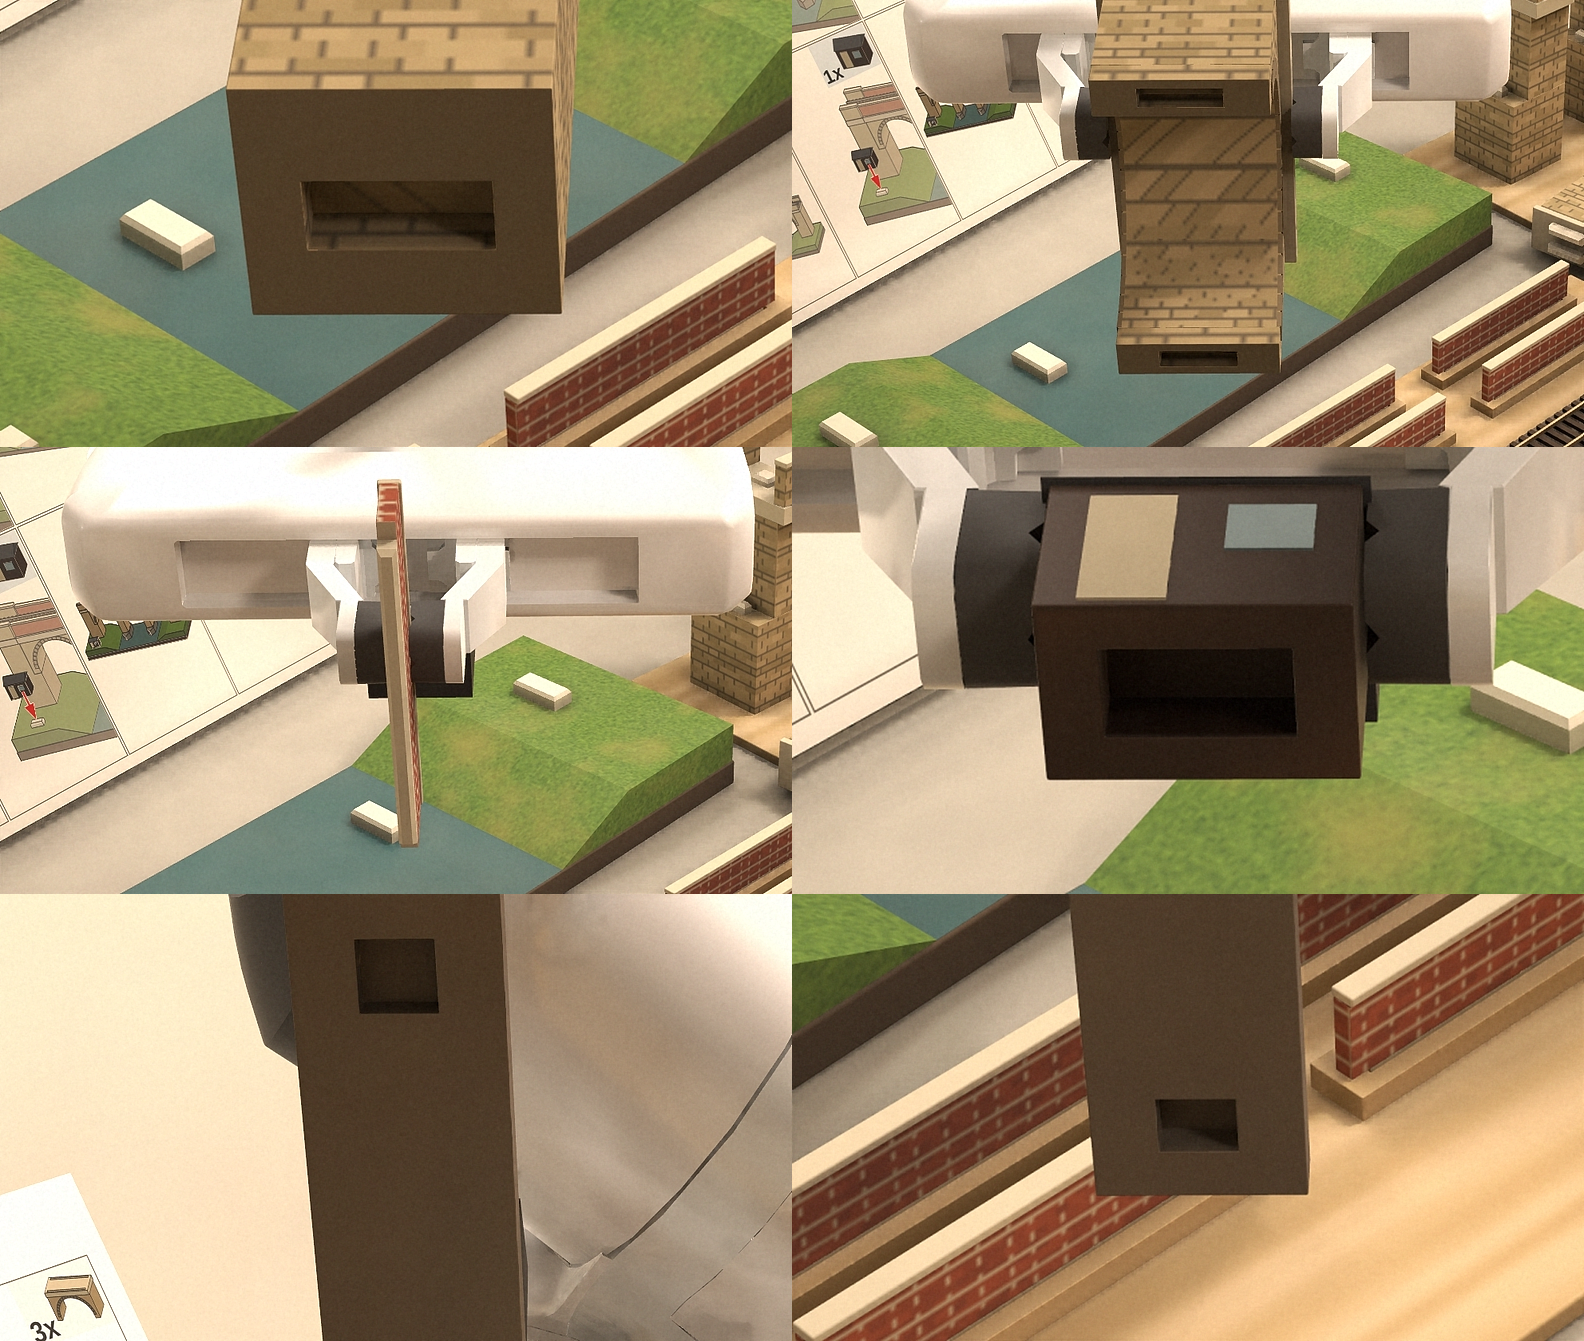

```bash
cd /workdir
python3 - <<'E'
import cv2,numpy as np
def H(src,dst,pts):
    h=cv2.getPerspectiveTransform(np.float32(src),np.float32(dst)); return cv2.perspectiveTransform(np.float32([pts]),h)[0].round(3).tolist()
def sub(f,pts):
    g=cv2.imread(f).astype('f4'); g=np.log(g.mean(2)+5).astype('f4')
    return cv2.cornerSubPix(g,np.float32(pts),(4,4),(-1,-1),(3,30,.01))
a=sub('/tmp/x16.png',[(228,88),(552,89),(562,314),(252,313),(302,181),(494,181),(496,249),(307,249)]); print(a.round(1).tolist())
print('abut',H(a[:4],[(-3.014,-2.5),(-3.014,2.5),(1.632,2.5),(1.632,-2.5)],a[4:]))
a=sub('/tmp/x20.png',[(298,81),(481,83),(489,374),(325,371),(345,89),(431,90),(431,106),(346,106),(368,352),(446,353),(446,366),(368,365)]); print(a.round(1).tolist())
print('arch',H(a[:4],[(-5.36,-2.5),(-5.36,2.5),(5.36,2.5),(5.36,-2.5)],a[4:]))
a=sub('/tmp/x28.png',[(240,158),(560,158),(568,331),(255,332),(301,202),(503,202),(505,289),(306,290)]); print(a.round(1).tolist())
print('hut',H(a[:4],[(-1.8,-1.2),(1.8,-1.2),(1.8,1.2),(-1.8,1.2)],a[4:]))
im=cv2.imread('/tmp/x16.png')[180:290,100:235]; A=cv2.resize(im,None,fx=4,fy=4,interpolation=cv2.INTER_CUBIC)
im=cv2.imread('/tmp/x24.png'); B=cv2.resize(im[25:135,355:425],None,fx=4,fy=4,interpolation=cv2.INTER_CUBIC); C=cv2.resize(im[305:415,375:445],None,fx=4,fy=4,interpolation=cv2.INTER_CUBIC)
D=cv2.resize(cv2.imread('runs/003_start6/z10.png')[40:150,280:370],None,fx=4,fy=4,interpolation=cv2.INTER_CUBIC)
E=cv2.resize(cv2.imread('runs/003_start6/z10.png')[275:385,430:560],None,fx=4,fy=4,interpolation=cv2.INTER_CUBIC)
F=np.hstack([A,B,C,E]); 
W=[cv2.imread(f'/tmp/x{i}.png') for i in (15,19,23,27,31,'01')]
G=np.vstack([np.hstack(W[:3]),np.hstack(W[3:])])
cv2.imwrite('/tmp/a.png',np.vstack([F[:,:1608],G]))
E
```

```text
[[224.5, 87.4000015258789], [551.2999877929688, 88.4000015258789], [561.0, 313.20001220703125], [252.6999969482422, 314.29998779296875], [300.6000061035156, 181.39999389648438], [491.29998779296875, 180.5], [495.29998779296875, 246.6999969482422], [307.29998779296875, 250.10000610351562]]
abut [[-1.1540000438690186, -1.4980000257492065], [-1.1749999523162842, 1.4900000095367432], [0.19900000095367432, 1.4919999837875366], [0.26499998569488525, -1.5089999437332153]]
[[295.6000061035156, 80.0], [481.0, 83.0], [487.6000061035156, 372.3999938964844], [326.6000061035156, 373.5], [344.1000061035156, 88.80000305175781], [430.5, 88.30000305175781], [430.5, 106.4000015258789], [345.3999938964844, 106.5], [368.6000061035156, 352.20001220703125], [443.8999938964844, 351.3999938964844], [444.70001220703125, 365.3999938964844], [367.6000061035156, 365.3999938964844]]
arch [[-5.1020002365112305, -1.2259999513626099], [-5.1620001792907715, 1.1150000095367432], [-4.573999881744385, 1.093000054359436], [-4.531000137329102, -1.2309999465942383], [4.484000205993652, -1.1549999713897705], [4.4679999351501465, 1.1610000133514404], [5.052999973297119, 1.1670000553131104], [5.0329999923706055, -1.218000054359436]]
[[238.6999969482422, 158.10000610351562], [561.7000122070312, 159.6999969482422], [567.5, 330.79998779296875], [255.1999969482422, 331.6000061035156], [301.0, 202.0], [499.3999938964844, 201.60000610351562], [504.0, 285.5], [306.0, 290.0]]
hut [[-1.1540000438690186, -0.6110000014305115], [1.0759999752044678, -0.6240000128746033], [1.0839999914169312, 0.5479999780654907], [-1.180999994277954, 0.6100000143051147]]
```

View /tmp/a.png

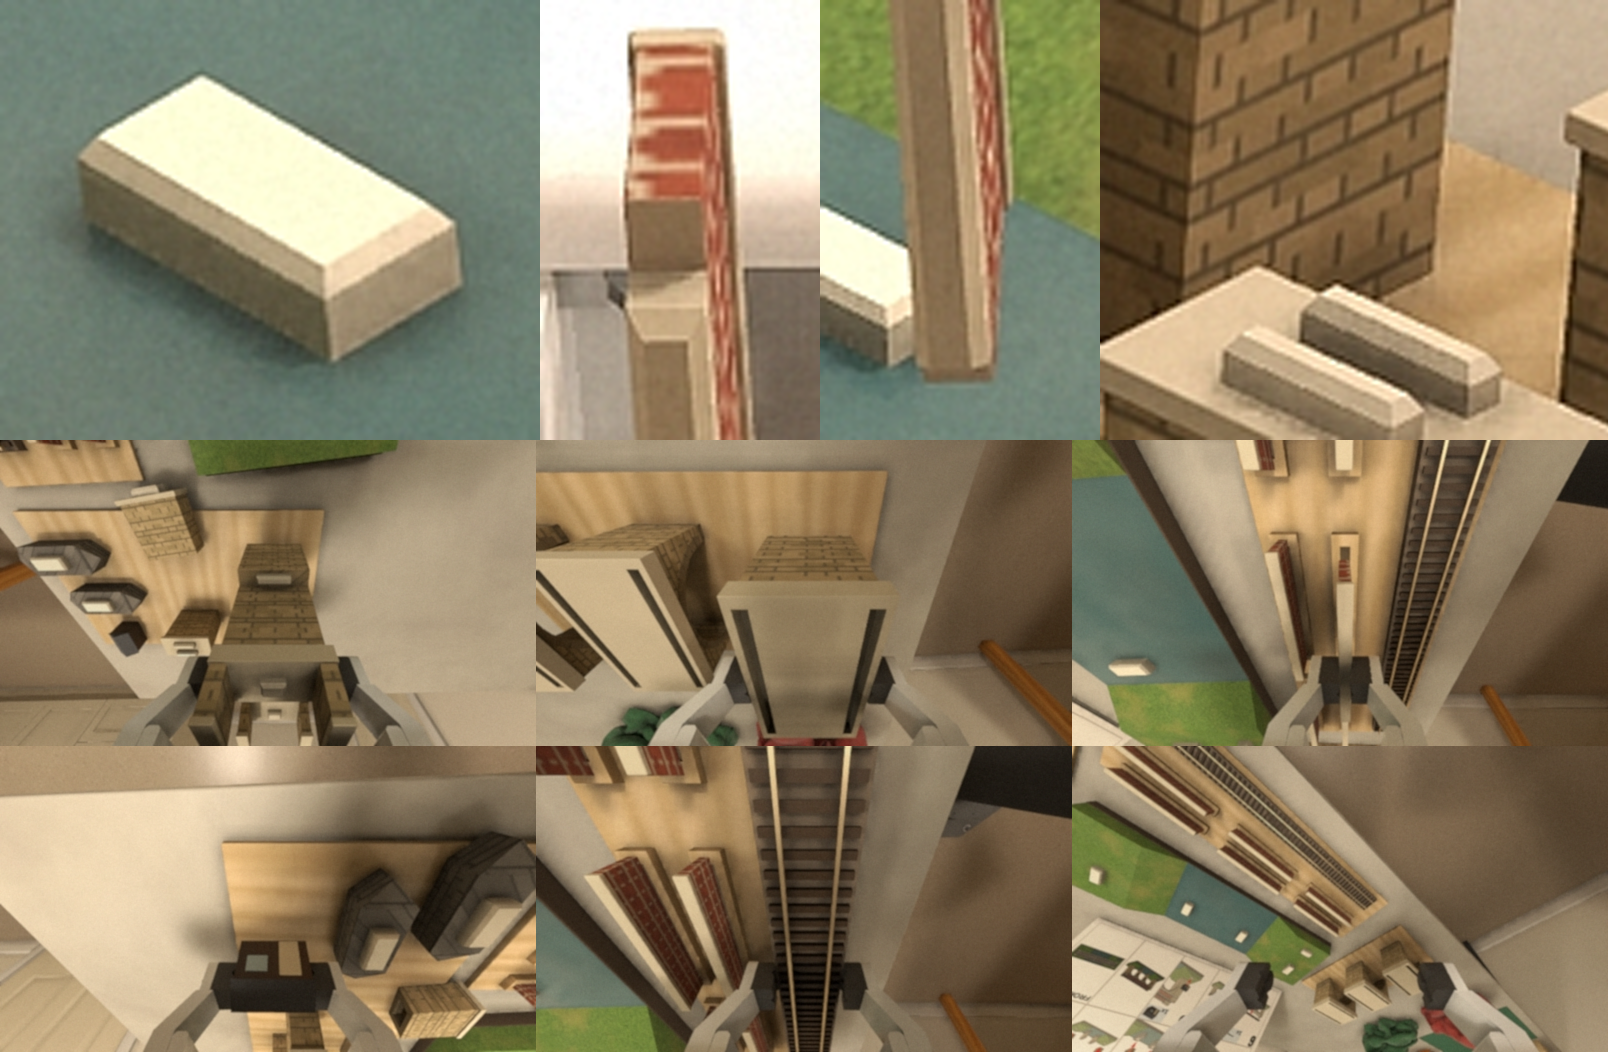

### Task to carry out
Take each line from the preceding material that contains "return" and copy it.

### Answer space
    h=cv2.getPerspectiveTransform(np.float32(src),np.float32(dst)); return cv2.perspectiveTransform(np.float32([pts]),h)[0].round(3).tolist()
    return cv2.cornerSubPix(g,np.float32(pts),(4,4),(-1,-1),(3,30,.01))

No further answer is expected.